OpenStax College Physics 2e — Mechanics & Fluids (Fall 2025, Prof. Raghu)
All 19 lectures | Kinematics · Dynamics · Energy · Momentum · Rotation · Gravity · Fluids
Physics is the science of how things move and why. PHYS 21 covers two big domains: mechanics (point particles and extended solids that translate, rotate, and collide) and fluids (liquids and gases that flow, push, and float things).
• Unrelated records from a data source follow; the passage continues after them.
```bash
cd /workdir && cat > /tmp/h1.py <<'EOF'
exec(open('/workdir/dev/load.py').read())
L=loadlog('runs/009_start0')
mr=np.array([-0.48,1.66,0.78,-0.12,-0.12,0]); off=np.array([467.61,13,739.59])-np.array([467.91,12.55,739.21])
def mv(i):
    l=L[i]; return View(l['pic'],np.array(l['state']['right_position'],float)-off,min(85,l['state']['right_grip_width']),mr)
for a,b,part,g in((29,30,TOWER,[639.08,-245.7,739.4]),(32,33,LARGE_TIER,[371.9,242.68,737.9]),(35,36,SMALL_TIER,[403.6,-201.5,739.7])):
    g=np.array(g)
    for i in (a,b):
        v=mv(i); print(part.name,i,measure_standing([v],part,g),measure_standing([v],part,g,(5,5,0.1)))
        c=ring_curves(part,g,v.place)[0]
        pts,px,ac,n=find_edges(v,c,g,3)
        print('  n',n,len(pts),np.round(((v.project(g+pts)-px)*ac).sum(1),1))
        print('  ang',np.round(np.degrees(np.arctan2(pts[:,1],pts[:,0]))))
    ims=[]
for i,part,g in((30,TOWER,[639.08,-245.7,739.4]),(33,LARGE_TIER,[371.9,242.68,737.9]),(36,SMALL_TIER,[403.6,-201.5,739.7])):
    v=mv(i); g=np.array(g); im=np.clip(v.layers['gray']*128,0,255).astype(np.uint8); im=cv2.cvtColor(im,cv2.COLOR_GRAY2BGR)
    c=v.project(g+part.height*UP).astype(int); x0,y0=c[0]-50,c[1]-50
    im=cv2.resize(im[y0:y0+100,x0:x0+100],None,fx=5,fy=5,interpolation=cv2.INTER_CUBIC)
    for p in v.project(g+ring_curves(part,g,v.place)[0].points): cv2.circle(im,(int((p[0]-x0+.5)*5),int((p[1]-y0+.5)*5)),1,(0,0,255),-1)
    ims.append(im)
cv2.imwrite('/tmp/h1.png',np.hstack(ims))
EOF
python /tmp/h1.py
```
Both are governed by a small handful of conservation laws — momentum, energy, angular momentum — applied with care to model the real world.
Every physical quantity has a numerical value and a unit. Skipping units is the #1 source of wrong answers in physics.
| Quantity | Unit | Symbol |
|---|---|---|
| Length | meter | m |
| Mass | kilogram | kg |
| Time | second | s |
| Electric current | ampere | A |
| Temperature | kelvin | K |
| Amount of substance | mole | mol |
| Luminous intensity | candela | cd |
In PHYS 21 we use kg, m, s. Every other mechanical quantity is built from these (force = kg·m/s², energy = kg·m²/s², pressure = kg/(m·s²), etc.).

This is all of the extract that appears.